O governo do presidente Luiz Inácio Lula da Silva avalia que movimentos recentes de autoridades e representantes dos Estados Unidos contra a regulação econômica das grandes empresas de tecnologia representam uma tentativa de influenciar o debate legislativo brasileiro.

A avaliação no Palácio do Planalto ocorre em meio à tramitação de uma proposta que estabelece novas regras para a atuação das chamadas big techs e amplia os instrumentos de defesa da concorrência no mercado digital. O governo brasileiro, segundo informações divulgadas sobre o assunto, pretende manter o apoio ao avanço do projeto no Congresso Nacional.

A proposta em discussão busca criar mecanismos específicos para lidar com o poder econômico das grandes plataformas digitais e permitir uma atuação mais efetiva do Conselho Administrativo de Defesa Econômica (Cade). O objetivo é estabelecer regras para empresas que ocupam posições dominantes em determinados mercados e evitar práticas consideradas prejudiciais à concorrência.

O texto não trata diretamente da regulamentação geral de conteúdo publicado na internet nem corresponde ao chamado projeto das fake news. A discussão está concentrada principalmente nas relações econômicas entre as plataformas, empresas que dependem desses serviços e consumidores.

Pressão internacional

A reação de setores ligados ao governo dos Estados Unidos aumentou a preocupação do Palácio do Planalto. Na avaliação de integrantes do governo brasileiro, a pressão externa não deveria interferir em uma decisão que cabe ao Congresso Nacional e que envolve a organização do mercado digital no país.

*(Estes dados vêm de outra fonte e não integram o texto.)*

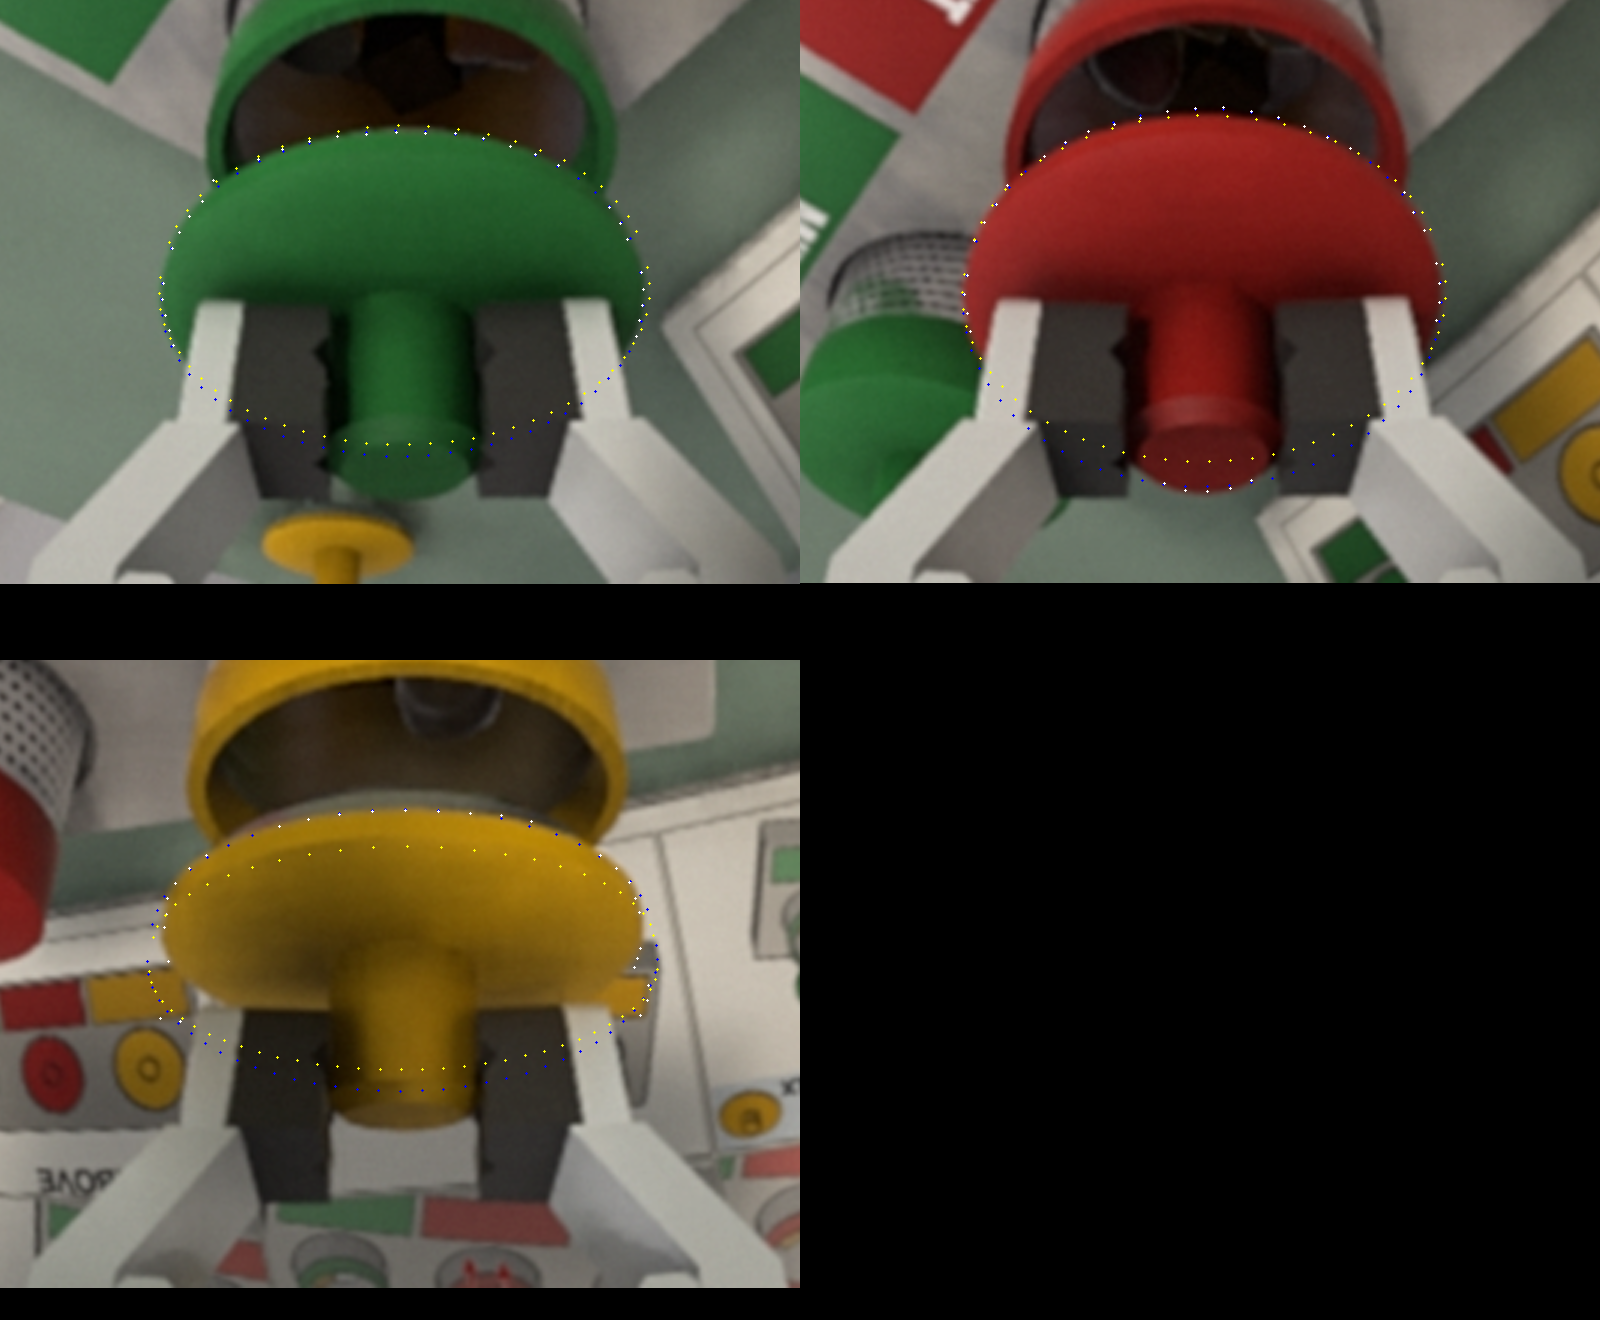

O debate ocorre em um período de tensão nas relações entre Brasília e Washington, marcado por divergências comerciais e políticas. Nesse cenário, a discussão sobre as big techs passou a integrar uma agenda mais ampla de temas que envolvem os interesses de empresas americanas no Brasil.

O governo Lula defende que o país tenha autonomia para estabelecer regras para empresas que atuam em seu território, independentemente da origem dessas companhias.

O que prevê a proposta

A regulamentação em discussão pretende criar um modelo de supervisão específico para os chamados mercados digitais. Entre as medidas debatidas está a possibilidade de o Cade avaliar práticas de grandes plataformas e adotar medidas para preservar a concorrência.

A proposta também busca oferecer instrumentos para que empresas que dependem de plataformas digitais — como vendedores de marketplaces, desenvolvedores de aplicativos e anunciantes — possam contestar práticas consideradas prejudiciais à competição.

Em julho, uma comissão da Câmara dos Deputados aprovou um modelo de regulação da concorrência entre plataformas digitais, atribuindo ao Cade papel de fiscalização. O texto ainda precisa avançar na tramitação legislativa antes de eventual aprovação definitiva.

Governo mantém posição

Mesmo diante da pressão externa, a orientação do governo brasileiro é continuar defendendo a aprovação de regras para o funcionamento dos mercados digitais. A avaliação é de que a expansão das grandes plataformas exige mecanismos capazes de garantir maior equilíbrio nas relações comerciais e impedir abusos de posição dominante.

O tema, entretanto, deve continuar provocando resistência de empresas de tecnologia e de setores políticos que questionam a necessidade de uma nova legislação.

Em maio, o governo federal também havia adotado novas regras relacionadas à atuação de plataformas digitais no Brasil, incluindo medidas voltadas à prevenção de fraudes, golpes e crimes praticados no ambiente virtual. As iniciativas ampliaram o debate sobre os limites da atuação das empresas de tecnologia e a responsabilidade do Estado na proteção dos usuários.

A discussão sobre a regulação das big techs deve ganhar espaço nas próximas semanas, especialmente diante da pressão internacional e da necessidade de avanço do projeto no Congresso. Para o governo, a definição das regras representa uma questão de soberania regulatória e de proteção da concorrência; para os críticos, o desafio é garantir que novas normas não prejudiquem a inovação nem comprometam a liberdade de expressão.

O assunto permanece em análise no Legislativo e deverá provocar novos embates entre governo, parlamentares, empresas de tecnologia e representantes do setor produtivo.